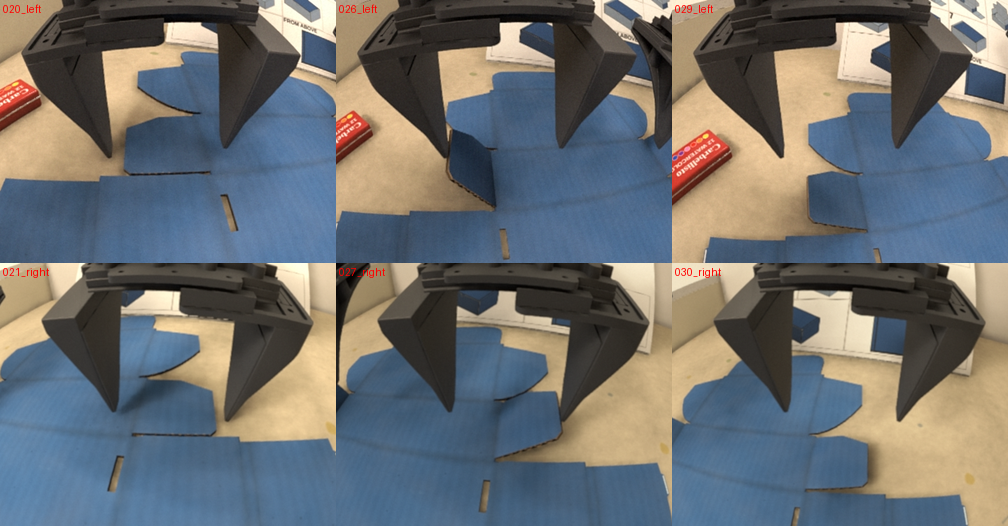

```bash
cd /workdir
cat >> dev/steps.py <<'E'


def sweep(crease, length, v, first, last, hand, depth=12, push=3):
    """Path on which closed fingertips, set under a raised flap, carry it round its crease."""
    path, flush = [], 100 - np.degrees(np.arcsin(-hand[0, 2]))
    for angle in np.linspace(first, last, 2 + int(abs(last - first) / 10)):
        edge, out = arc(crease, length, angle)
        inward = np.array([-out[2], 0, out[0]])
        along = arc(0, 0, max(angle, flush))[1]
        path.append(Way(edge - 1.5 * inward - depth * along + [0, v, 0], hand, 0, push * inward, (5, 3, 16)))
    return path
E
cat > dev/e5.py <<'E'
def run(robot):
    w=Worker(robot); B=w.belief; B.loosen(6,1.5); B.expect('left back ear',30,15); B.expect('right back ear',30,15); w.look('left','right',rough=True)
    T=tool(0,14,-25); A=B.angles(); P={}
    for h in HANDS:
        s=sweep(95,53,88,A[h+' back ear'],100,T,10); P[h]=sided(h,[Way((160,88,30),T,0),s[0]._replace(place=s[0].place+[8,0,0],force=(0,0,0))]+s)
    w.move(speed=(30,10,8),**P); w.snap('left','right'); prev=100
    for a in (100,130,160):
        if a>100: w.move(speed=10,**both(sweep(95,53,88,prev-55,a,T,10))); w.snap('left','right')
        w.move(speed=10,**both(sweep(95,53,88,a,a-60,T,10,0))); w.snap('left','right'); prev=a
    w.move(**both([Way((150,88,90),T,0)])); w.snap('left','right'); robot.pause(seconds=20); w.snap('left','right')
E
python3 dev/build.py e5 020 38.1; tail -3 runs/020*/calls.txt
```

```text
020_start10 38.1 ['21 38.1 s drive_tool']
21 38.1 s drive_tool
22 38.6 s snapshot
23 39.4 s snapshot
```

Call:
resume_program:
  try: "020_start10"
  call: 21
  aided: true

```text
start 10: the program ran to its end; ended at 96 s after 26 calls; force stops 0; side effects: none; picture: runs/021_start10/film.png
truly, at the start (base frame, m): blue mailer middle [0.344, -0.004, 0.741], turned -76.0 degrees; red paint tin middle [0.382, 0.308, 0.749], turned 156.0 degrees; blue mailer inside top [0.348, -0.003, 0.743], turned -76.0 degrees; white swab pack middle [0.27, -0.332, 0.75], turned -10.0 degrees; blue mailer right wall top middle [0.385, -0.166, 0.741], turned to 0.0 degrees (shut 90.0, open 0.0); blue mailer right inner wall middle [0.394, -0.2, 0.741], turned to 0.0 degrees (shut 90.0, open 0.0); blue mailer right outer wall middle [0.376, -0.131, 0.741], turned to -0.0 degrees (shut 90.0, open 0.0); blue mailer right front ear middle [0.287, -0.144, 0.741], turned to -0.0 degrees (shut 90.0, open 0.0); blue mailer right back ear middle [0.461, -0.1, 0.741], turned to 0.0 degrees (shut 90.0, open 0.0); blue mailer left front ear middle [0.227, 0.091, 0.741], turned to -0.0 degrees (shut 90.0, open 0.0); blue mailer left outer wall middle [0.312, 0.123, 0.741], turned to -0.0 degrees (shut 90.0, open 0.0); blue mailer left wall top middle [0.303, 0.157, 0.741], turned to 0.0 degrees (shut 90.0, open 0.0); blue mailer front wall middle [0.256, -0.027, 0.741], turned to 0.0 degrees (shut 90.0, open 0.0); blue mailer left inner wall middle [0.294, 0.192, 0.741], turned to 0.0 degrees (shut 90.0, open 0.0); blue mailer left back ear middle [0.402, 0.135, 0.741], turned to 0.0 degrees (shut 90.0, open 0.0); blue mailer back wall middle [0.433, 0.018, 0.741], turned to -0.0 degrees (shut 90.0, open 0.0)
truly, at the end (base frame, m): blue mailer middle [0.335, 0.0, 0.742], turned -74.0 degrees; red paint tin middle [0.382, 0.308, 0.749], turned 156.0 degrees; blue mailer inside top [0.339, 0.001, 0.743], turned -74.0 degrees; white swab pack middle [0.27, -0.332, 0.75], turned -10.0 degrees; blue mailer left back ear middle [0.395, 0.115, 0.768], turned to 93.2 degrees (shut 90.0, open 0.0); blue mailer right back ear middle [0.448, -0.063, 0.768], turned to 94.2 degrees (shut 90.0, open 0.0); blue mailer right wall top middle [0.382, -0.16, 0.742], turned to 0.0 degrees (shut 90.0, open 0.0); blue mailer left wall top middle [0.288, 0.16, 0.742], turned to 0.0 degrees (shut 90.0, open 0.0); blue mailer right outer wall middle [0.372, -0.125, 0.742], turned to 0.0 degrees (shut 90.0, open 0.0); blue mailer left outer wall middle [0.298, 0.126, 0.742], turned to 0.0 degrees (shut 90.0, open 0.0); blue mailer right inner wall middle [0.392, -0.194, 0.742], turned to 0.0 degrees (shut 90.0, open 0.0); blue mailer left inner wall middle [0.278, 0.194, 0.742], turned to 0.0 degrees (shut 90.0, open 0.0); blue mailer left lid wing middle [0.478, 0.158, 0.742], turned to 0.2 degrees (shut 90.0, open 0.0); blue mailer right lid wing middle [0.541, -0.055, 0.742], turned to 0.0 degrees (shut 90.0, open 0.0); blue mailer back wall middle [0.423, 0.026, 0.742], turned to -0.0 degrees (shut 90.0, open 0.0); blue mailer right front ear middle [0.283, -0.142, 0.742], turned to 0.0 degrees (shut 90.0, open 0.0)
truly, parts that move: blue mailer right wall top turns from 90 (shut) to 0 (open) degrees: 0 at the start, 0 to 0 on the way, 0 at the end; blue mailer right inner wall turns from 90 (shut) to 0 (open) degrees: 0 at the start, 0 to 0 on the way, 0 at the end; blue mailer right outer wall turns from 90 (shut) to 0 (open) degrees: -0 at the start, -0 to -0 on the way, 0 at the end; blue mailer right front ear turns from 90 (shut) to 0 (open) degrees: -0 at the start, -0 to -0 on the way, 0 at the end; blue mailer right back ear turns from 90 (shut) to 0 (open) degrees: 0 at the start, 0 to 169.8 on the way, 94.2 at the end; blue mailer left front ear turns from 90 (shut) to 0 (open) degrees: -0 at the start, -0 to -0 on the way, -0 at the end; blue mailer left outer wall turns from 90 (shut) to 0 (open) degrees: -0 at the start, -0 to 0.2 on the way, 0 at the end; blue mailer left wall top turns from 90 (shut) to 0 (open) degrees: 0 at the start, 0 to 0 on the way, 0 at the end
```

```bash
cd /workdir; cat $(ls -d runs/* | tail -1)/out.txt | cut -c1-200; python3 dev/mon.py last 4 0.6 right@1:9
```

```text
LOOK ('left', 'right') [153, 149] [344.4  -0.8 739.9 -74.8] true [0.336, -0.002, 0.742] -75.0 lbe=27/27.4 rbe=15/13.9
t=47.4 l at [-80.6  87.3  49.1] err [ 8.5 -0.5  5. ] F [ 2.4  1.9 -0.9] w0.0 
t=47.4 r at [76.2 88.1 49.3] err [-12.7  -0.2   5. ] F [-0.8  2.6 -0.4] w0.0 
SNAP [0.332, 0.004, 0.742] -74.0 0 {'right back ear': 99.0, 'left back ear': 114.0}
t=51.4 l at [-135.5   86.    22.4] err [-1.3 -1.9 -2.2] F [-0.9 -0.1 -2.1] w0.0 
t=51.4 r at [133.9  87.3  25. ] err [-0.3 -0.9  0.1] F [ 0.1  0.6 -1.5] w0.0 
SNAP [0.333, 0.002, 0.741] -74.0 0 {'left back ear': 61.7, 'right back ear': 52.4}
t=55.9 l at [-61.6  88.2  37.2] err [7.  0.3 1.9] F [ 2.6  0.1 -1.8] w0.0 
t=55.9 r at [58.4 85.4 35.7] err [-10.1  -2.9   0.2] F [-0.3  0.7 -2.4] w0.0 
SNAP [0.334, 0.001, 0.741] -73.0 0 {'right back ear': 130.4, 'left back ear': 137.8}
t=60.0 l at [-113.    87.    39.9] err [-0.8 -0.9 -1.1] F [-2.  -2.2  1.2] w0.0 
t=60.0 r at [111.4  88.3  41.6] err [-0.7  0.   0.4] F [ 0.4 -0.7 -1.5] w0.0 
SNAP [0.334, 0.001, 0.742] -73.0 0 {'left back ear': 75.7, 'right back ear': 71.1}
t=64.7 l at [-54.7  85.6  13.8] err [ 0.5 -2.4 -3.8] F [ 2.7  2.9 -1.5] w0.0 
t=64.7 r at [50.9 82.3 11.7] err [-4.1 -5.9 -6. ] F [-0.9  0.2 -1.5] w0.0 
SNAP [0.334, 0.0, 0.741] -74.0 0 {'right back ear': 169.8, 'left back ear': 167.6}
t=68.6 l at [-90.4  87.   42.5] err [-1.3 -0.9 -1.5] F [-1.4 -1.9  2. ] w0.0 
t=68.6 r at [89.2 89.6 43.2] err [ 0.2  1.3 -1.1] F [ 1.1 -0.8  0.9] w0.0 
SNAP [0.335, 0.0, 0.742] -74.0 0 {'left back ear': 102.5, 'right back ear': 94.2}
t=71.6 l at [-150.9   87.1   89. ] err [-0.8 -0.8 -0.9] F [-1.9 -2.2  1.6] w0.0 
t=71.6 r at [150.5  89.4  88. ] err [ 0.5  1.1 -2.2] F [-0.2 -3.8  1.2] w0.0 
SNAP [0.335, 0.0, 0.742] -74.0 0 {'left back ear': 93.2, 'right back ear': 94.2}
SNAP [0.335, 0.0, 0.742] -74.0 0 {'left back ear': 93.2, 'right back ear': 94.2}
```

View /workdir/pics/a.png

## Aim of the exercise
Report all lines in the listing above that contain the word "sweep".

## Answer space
def sweep(crease, length, v, first, last, hand, depth=12, push=3):
        s=sweep(95,53,88,A[h+' back ear'],100,T,10); P[h]=sided(h,[Way((160,88,30),T,0),s[0]._replace(place=s[0].place+[8,0,0],force=(0,0,0))]+s)
        if a>100: w.move(speed=10,**both(sweep(95,53,88,prev-55,a,T,10))); w.snap('left','right')
        w.move(speed=10,**both(sweep(95,53,88,a,a-60,T,10,0))); w.snap('left','right'); prev=a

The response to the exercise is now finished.